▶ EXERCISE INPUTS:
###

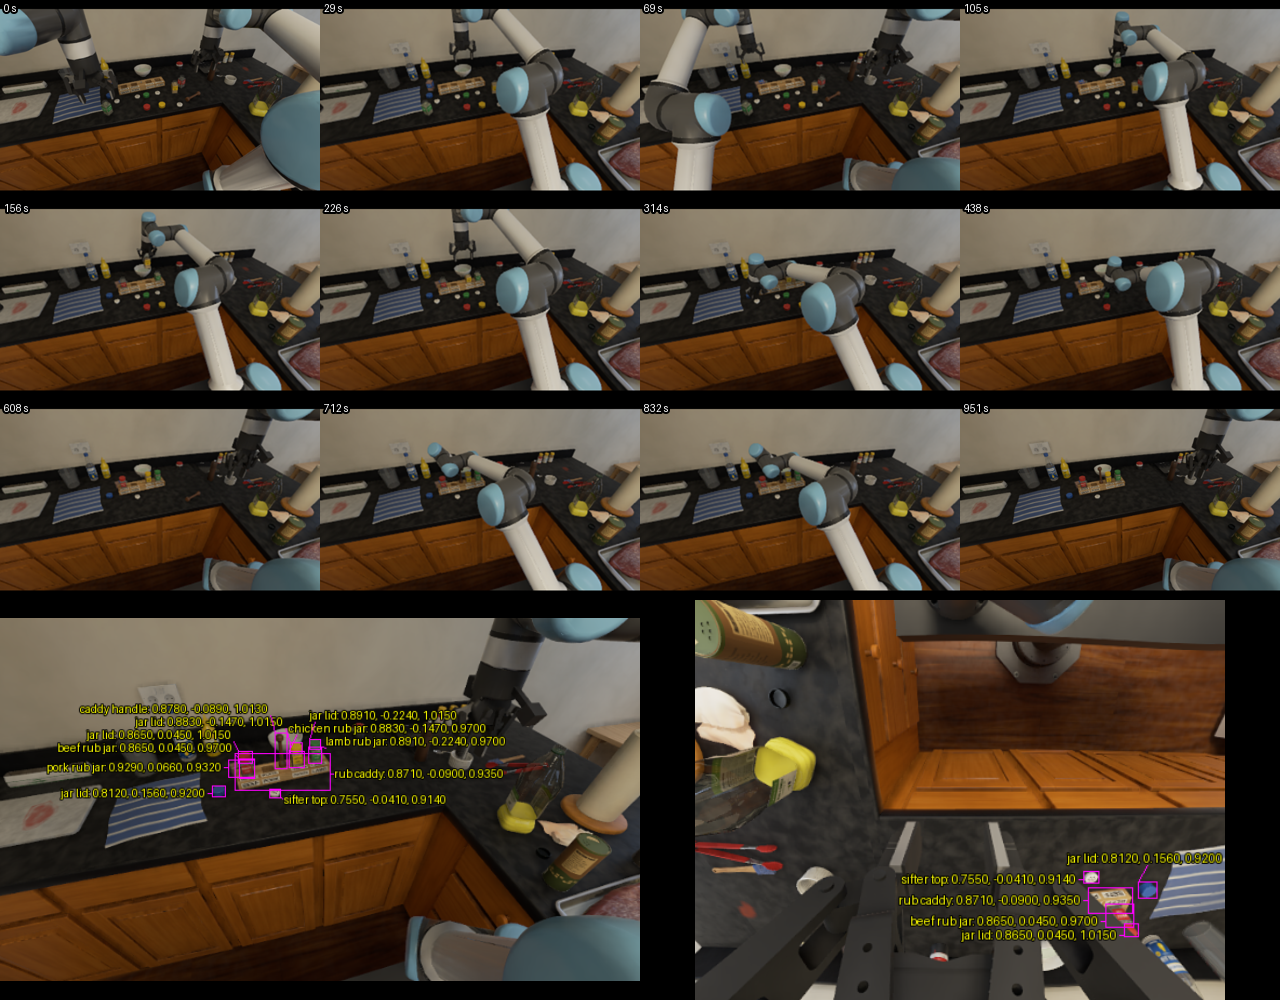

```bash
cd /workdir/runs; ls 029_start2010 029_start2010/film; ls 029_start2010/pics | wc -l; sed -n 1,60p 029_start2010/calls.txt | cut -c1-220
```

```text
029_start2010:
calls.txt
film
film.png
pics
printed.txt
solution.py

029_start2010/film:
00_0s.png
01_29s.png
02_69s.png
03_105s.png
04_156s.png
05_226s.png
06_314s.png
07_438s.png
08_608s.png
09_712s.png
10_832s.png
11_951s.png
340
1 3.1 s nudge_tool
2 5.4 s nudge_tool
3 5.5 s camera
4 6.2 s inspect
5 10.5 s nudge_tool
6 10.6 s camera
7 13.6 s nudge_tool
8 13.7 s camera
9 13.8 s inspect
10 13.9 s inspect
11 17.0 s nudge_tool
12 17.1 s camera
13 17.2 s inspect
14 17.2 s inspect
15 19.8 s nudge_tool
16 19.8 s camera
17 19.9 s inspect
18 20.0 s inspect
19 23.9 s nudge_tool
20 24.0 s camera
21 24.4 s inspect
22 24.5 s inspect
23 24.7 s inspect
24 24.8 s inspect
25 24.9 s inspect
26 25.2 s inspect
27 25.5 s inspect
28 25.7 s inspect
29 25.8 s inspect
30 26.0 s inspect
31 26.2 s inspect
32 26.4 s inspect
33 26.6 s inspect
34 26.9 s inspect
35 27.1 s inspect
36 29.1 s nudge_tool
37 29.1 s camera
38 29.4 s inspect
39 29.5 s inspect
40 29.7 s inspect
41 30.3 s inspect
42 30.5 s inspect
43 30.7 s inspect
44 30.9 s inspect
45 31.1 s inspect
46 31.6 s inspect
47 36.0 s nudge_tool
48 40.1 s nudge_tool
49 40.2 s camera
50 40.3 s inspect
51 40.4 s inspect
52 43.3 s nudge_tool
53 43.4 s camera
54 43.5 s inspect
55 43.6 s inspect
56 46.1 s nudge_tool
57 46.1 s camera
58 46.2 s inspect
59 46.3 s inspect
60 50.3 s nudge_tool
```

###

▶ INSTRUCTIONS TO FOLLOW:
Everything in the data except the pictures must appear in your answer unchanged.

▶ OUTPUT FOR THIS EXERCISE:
```bash
cd /workdir/runs; ls 029_start2010 029_start2010/film; ls 029_start2010/pics | wc -l; sed -n 1,60p 029_start2010/calls.txt | cut -c1-220
```

```text
029_start2010:
calls.txt
film
film.png
pics
printed.txt
solution.py

029_start2010/film:
00_0s.png
01_29s.png
02_69s.png
03_105s.png
04_156s.png
05_226s.png
06_314s.png
07_438s.png
08_608s.png
09_712s.png
10_832s.png
11_951s.png
340
1 3.1 s nudge_tool
2 5.4 s nudge_tool
3 5.5 s camera
4 6.2 s inspect
5 10.5 s nudge_tool
6 10.6 s camera
7 13.6 s nudge_tool
8 13.7 s camera
9 13.8 s inspect
10 13.9 s inspect
11 17.0 s nudge_tool
12 17.1 s camera
13 17.2 s inspect
14 17.2 s inspect
15 19.8 s nudge_tool
16 19.8 s camera
17 19.9 s inspect
18 20.0 s inspect
19 23.9 s nudge_tool
20 24.0 s camera
21 24.4 s inspect
22 24.5 s inspect
23 24.7 s inspect
24 24.8 s inspect
25 24.9 s inspect
26 25.2 s inspect
27 25.5 s inspect
28 25.7 s inspect
29 25.8 s inspect
30 26.0 s inspect
31 26.2 s inspect
32 26.4 s inspect
33 26.6 s inspect
34 26.9 s inspect
35 27.1 s inspect
36 29.1 s nudge_tool
37 29.1 s camera
38 29.4 s inspect
39 29.5 s inspect
40 29.7 s inspect
41 30.3 s inspect
42 30.5 s inspect
43 30.7 s inspect
44 30.9 s inspect
45 31.1 s inspect
46 31.6 s inspect
47 36.0 s nudge_tool
48 40.1 s nudge_tool
49 40.2 s camera
50 40.3 s inspect
51 40.4 s inspect
52 43.3 s nudge_tool
53 43.4 s camera
54 43.5 s inspect
55 43.6 s inspect
56 46.1 s nudge_tool
57 46.1 s camera
58 46.2 s inspect
59 46.3 s inspect
60 50.3 s nudge_tool
```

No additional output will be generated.